After Friday’s expiry, Bitcoin perpetual funding rates moved significantly high. On Deribit, funding went from being near-flat to above 30%. This shift suggests that dealers are now exposed to short gamma to rising prices.

When dealers are short gamma, rising prices are forced to hedge. Therefore, they necessarily will have to buy spot Bitcoin or near-dated call options. This process can add upward price momentum, at least temporarily.

Such dynamics appeared when Bitcoin briefly breached $90,000. In the course of that move, there was aggressive buying of perpetual contracts. Further, activity was higher in the BTC-2JAN26-94k call option.

Analysts called this a possible gamma feedback loop. If spot prices sustain above $94,000, hedging flows could intensify. As a result, the volatility on the upside may be fast-growing.

On the other hand, hedging pressures have been taken off. Notably, the December $85,000 put option was not rolled forward. This reduced the immediate downside protection demand.

However, conviction is still low in broader markets. Open interest dropped about 50% after expiry. Therefore, positioning appears lighter than it did earlier in the month.

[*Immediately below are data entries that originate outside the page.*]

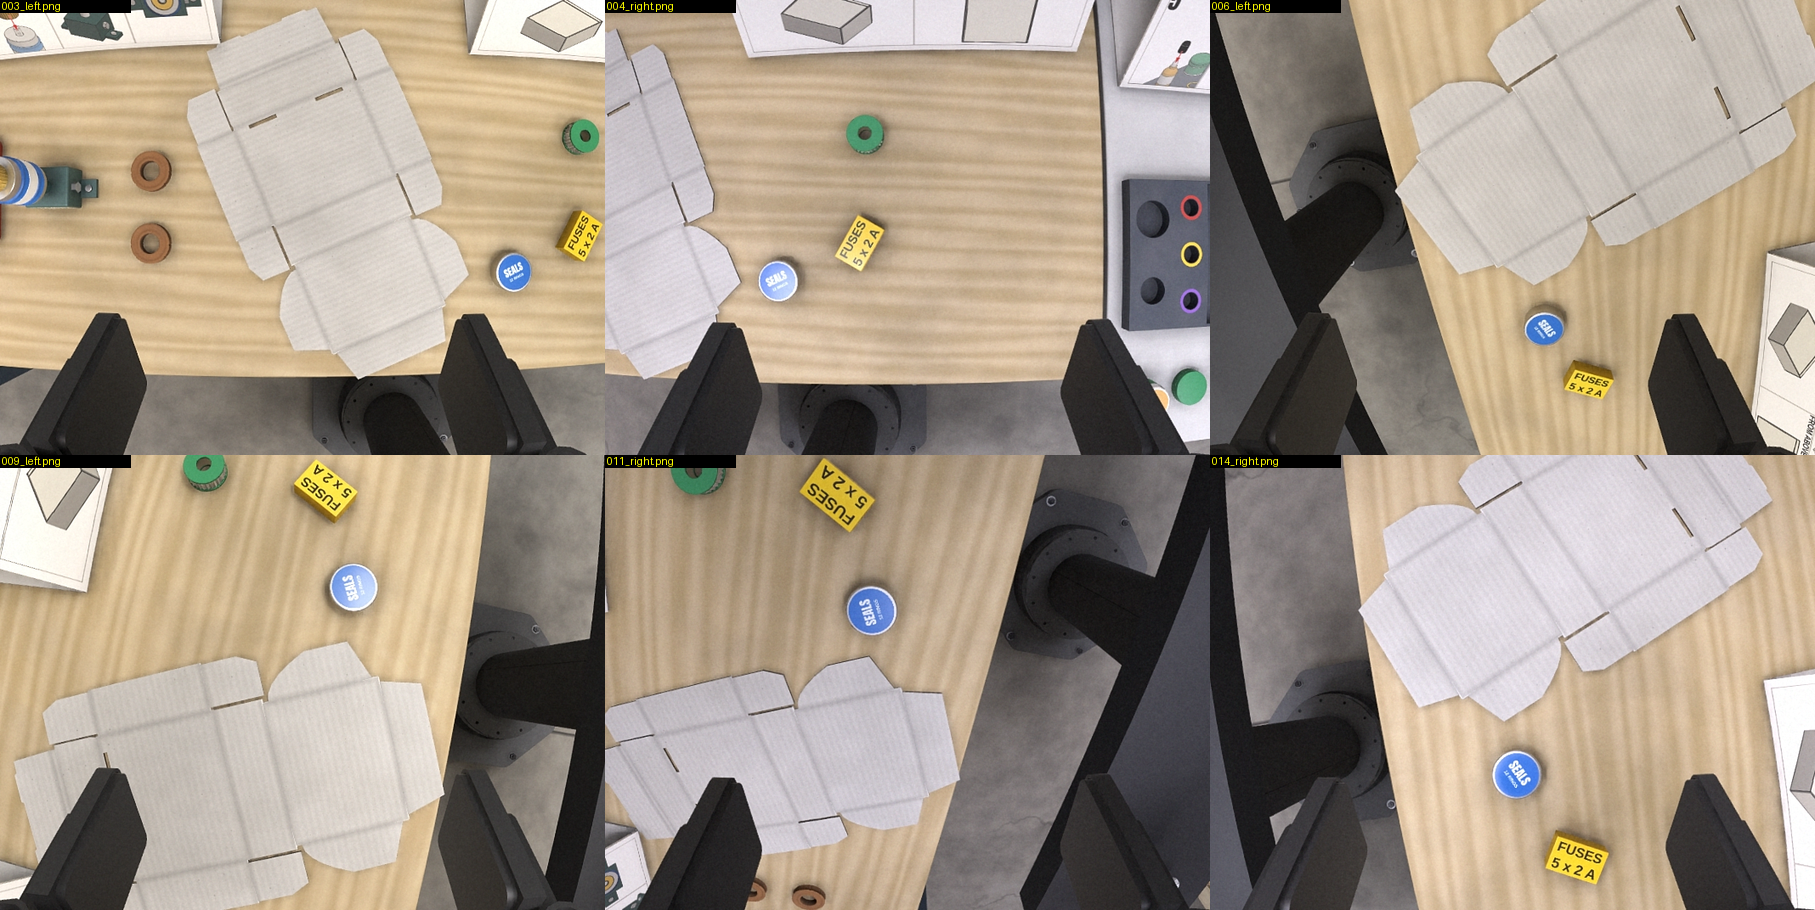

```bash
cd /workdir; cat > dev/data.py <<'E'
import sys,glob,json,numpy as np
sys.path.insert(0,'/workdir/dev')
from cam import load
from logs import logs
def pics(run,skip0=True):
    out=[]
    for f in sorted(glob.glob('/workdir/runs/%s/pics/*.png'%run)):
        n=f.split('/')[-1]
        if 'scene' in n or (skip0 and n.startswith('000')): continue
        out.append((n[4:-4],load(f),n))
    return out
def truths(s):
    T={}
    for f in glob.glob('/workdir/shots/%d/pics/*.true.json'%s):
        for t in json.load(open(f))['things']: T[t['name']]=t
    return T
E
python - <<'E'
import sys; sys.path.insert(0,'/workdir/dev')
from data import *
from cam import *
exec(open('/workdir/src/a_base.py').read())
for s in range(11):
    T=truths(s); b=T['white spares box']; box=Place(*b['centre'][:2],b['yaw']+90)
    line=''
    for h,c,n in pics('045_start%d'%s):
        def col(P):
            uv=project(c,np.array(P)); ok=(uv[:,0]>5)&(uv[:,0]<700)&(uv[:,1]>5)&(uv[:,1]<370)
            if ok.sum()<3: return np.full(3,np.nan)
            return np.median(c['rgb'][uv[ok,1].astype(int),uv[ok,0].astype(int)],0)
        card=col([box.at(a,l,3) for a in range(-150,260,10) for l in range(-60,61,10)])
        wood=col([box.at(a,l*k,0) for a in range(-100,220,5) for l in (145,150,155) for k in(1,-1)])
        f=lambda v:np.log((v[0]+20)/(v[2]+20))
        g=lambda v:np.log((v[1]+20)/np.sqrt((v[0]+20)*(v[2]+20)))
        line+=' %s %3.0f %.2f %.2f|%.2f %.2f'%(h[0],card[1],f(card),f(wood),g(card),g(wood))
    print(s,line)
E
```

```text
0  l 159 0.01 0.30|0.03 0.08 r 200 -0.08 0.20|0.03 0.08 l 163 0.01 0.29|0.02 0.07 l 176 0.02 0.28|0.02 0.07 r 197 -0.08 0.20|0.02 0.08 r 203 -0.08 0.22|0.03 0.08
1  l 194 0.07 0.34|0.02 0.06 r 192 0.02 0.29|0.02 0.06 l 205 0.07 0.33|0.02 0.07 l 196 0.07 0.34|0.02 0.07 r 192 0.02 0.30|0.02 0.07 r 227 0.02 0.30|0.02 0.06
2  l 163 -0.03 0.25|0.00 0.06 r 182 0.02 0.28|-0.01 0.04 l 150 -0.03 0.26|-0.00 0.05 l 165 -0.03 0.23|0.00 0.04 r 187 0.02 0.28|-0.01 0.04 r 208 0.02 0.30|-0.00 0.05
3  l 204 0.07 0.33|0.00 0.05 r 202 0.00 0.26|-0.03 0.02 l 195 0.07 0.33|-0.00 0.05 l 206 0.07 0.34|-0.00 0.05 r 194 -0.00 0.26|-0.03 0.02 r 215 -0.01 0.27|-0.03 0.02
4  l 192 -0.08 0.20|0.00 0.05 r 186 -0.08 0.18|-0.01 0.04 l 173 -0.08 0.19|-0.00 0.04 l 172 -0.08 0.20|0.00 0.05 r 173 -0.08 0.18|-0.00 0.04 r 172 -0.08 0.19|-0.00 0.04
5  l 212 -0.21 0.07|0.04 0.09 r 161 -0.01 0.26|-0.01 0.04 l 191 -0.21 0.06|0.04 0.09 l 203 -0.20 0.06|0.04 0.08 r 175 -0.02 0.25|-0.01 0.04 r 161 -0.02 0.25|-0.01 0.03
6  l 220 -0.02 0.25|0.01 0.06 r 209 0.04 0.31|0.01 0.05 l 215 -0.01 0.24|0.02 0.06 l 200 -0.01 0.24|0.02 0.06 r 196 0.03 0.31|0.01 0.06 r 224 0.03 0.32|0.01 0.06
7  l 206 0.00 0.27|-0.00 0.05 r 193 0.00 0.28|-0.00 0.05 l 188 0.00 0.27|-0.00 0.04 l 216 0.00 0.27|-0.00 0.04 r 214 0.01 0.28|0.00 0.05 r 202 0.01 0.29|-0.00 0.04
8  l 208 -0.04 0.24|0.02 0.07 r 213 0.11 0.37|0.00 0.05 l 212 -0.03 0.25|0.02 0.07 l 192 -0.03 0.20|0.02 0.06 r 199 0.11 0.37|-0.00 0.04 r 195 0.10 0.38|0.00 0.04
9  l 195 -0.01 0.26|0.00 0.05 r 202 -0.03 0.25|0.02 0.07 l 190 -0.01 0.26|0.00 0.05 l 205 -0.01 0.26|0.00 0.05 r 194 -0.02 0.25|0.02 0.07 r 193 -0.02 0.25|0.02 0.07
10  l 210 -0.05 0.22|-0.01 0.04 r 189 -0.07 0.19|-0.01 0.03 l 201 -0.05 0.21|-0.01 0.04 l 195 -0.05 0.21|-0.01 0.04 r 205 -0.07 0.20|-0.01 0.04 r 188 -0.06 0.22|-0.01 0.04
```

Lower open interest indicates that traders had a lot less risk exposure. As such, directional confidence is still limited. Most participants are looking forward to better liquidity conditions.

With holiday schedules still suppressing volumes, price discovery is still impaired. Consequently, analysts expect more clarity once liquidity becomes normalized. Until then, the volatility may continue to be episodic.

Overall, the rally in Bitcoin is based on technical positioning rather than a general feeling of conviction. Spot demand gave support, while derivatives added to short-term moves. Ultimately, sustained trends probably depend on liquidity coming back to the global markets.